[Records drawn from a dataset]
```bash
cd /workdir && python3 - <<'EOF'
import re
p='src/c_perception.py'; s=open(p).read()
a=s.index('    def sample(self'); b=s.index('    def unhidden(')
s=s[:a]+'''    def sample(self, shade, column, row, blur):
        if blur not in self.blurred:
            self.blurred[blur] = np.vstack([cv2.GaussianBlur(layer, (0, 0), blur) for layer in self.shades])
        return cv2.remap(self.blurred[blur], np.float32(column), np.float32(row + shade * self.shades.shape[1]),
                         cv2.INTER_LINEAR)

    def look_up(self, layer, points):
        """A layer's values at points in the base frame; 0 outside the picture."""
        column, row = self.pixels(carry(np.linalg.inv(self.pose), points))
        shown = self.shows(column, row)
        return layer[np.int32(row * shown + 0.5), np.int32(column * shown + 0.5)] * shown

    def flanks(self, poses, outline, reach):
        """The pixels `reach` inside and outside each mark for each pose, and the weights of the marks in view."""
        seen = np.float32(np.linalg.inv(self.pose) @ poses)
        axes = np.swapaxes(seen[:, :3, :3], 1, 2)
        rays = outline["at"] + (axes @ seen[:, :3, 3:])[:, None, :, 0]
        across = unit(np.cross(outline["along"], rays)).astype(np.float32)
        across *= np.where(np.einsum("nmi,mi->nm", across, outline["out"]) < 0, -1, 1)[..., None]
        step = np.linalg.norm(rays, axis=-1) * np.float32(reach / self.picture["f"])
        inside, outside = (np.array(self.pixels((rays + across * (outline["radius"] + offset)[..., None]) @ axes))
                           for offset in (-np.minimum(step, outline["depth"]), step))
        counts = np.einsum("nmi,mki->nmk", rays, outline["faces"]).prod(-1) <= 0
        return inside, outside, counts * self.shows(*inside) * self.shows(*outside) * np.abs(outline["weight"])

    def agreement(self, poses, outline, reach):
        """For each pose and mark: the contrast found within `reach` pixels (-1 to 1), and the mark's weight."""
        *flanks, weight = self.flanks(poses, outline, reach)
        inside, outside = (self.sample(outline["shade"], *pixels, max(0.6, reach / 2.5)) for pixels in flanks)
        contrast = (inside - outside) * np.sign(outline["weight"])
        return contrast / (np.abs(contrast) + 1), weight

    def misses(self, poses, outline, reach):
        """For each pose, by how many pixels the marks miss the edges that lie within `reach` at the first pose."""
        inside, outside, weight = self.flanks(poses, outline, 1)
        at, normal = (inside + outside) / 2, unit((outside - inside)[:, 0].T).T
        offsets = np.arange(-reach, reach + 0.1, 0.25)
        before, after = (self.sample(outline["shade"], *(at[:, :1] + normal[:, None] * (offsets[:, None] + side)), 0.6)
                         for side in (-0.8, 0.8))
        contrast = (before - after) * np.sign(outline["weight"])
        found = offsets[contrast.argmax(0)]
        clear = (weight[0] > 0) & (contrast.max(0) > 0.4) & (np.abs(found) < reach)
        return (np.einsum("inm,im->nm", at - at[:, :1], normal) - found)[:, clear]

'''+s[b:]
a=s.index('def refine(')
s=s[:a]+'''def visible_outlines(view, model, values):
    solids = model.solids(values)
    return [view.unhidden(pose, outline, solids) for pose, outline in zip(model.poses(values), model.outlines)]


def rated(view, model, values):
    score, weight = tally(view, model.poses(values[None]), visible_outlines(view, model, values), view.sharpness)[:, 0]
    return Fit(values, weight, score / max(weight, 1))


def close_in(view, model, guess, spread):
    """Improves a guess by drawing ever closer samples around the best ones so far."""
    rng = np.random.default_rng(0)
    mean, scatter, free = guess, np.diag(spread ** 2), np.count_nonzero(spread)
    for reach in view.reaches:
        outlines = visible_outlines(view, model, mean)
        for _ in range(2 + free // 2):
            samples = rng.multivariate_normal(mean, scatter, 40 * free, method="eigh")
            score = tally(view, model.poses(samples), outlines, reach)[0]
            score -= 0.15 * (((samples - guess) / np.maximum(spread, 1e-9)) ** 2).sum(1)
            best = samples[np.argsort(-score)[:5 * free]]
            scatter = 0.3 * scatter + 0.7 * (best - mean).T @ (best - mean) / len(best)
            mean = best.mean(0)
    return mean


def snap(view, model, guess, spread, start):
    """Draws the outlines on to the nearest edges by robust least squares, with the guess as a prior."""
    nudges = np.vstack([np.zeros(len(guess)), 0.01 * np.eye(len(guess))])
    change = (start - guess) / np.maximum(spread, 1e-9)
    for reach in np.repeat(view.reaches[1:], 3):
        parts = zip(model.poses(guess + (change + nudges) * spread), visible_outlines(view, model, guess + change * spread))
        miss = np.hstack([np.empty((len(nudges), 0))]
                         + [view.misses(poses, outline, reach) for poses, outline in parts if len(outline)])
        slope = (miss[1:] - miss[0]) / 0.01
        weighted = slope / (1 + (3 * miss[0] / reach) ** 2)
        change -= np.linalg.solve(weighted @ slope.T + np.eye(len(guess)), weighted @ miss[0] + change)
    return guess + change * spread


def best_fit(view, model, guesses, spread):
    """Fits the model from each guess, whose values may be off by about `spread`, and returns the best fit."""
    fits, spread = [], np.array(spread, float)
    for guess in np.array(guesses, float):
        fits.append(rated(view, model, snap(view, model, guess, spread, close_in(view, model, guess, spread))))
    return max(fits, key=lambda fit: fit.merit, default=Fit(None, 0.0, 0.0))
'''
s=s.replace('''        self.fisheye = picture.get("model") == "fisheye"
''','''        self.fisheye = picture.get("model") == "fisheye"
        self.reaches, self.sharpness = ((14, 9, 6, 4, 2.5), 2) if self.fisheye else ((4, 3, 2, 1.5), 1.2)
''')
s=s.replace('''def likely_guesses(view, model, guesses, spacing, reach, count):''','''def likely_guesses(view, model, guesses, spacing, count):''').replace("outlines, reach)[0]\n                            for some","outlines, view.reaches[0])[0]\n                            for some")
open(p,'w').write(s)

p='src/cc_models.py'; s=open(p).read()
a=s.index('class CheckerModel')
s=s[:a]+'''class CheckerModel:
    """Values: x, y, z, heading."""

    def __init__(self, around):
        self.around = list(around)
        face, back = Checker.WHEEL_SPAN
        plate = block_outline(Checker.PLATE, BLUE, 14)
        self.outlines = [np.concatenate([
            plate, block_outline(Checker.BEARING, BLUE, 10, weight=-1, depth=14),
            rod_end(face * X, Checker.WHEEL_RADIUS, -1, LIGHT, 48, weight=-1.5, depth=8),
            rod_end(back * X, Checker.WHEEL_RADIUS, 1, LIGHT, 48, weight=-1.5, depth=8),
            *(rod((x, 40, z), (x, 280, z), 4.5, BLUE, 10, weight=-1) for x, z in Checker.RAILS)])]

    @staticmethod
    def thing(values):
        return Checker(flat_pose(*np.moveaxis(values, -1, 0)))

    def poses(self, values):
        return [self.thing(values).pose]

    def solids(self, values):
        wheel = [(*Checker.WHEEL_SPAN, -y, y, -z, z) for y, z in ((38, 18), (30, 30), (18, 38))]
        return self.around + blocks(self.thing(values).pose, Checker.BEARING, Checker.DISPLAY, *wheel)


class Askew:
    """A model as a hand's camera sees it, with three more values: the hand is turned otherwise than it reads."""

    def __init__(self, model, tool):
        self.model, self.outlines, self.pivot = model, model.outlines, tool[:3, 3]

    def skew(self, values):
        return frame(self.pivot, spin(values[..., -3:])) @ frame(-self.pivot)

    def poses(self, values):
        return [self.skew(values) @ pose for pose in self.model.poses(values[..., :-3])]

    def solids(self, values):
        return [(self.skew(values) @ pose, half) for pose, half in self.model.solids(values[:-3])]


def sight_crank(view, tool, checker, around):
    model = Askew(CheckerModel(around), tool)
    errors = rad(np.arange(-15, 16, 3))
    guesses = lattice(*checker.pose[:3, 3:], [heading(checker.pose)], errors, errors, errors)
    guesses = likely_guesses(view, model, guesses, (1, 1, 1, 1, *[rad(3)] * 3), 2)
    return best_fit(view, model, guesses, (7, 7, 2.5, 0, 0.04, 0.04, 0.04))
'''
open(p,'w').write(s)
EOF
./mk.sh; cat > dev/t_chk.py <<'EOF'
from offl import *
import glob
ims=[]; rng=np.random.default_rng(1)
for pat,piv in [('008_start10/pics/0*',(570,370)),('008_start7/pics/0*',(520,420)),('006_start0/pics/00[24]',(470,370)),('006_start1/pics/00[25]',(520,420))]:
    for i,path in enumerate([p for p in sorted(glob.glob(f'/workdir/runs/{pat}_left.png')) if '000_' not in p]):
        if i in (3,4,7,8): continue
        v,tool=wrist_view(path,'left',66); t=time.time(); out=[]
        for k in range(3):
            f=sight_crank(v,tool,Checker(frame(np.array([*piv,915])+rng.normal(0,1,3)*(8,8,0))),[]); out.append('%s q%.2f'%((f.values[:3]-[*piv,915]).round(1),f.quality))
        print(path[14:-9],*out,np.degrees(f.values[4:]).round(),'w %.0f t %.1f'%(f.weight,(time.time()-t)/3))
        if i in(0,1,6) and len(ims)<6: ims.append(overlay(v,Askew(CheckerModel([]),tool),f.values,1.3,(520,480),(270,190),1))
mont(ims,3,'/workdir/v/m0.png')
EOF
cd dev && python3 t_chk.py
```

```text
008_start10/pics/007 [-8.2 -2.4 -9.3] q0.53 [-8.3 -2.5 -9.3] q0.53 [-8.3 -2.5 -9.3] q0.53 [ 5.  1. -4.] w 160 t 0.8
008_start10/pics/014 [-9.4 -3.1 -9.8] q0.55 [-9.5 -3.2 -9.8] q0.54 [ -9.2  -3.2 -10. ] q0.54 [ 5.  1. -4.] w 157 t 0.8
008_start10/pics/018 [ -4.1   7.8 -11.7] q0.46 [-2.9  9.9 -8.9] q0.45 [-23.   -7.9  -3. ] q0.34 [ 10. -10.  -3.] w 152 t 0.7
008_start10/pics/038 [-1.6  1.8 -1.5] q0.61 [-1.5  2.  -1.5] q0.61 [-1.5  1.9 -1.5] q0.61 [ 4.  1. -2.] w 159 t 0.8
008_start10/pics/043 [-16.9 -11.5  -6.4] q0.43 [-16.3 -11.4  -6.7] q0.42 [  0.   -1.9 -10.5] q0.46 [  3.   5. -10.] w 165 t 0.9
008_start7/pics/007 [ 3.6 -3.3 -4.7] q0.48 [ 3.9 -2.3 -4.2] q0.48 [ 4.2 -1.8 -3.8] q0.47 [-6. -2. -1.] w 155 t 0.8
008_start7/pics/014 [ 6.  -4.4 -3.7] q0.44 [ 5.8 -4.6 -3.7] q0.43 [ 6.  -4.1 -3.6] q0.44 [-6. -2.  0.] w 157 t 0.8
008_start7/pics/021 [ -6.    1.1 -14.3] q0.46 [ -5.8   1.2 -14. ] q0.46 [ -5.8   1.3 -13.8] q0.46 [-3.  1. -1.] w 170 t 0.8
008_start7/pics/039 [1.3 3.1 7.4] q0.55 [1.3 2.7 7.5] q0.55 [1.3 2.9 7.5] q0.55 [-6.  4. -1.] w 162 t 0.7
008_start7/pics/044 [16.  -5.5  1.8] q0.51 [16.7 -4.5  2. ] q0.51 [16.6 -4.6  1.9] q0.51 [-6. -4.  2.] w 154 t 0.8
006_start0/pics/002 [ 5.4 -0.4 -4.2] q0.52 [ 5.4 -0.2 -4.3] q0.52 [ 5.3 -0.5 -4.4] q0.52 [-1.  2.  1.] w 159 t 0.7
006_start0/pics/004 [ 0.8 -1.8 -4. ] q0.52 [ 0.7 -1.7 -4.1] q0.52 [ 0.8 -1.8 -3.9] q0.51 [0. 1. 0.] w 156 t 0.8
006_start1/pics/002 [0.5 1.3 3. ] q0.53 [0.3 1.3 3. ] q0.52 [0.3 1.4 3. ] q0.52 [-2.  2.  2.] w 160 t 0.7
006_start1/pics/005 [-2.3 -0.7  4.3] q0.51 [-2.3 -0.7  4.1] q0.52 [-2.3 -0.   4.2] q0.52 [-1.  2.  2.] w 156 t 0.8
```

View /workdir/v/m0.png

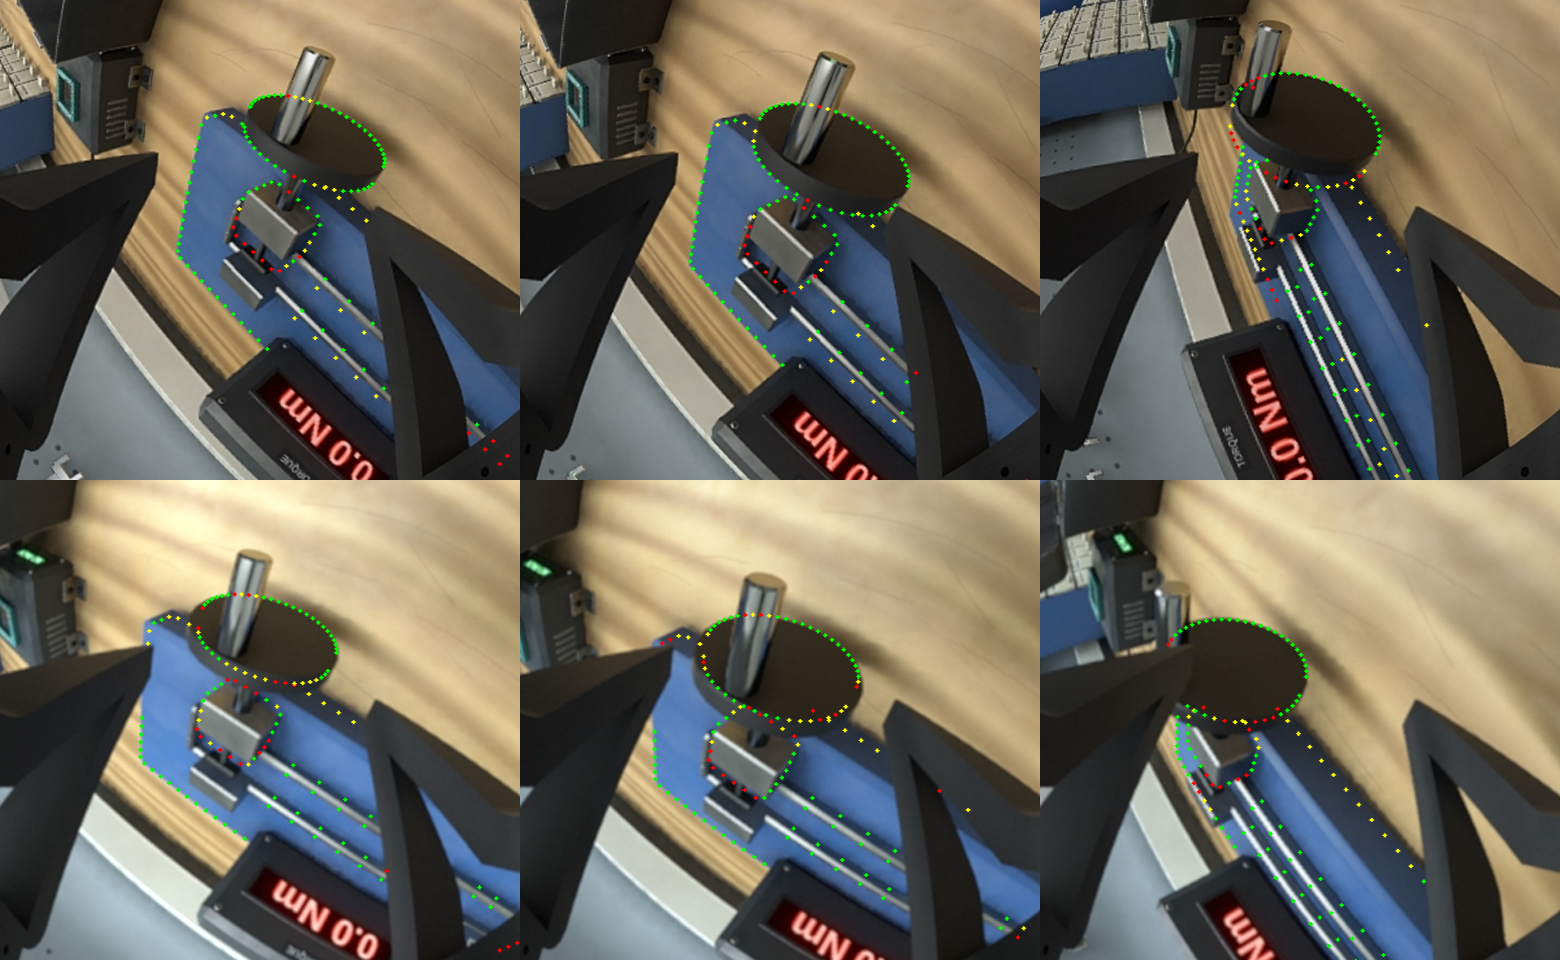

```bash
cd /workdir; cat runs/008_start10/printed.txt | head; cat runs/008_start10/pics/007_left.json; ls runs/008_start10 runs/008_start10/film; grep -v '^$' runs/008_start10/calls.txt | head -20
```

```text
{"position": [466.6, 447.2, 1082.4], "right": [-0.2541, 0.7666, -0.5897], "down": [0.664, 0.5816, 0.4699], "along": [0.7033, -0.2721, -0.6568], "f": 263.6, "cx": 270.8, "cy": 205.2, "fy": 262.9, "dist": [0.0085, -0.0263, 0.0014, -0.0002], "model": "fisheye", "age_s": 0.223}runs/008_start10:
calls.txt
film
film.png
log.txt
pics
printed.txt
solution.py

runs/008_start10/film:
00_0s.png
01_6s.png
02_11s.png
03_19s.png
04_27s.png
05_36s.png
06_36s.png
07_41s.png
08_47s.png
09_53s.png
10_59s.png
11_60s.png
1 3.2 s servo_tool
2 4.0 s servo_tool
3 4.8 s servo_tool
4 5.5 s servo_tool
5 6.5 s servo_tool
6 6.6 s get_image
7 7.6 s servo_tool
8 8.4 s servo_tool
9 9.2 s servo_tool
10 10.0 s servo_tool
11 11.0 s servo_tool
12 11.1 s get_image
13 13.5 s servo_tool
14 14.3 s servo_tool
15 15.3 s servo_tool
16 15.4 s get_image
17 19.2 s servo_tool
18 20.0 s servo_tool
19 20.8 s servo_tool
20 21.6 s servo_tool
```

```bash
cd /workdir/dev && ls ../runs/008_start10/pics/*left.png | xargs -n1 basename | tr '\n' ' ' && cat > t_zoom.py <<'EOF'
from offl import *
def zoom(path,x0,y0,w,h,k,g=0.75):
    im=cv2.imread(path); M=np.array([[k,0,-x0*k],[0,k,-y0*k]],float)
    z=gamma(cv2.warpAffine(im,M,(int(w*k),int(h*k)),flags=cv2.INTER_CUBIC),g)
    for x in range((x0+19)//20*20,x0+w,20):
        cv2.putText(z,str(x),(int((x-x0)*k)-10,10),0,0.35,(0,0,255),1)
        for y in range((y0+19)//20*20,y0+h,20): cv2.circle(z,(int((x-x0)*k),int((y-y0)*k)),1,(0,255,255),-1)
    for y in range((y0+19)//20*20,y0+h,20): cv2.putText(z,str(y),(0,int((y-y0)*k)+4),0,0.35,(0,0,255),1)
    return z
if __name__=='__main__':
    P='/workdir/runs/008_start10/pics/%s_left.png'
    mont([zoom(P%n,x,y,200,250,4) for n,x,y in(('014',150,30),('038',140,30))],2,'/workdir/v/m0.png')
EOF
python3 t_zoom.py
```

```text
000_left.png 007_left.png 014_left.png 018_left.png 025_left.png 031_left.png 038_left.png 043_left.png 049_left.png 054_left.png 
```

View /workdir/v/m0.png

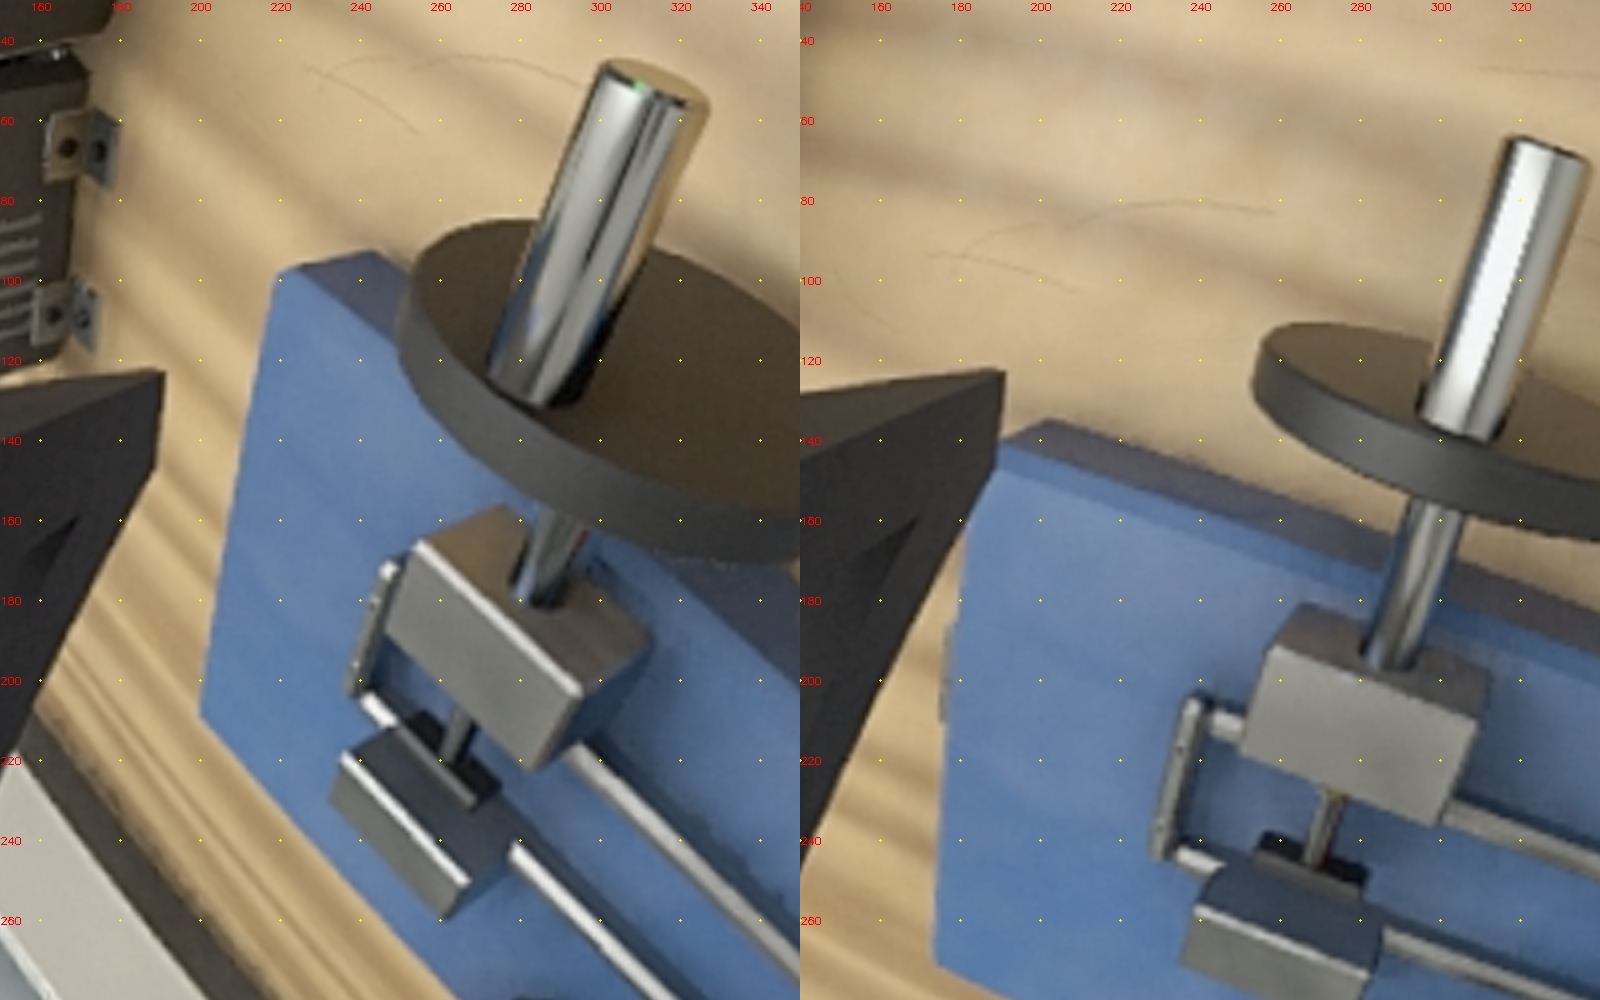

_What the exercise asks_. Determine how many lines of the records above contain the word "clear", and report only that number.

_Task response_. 2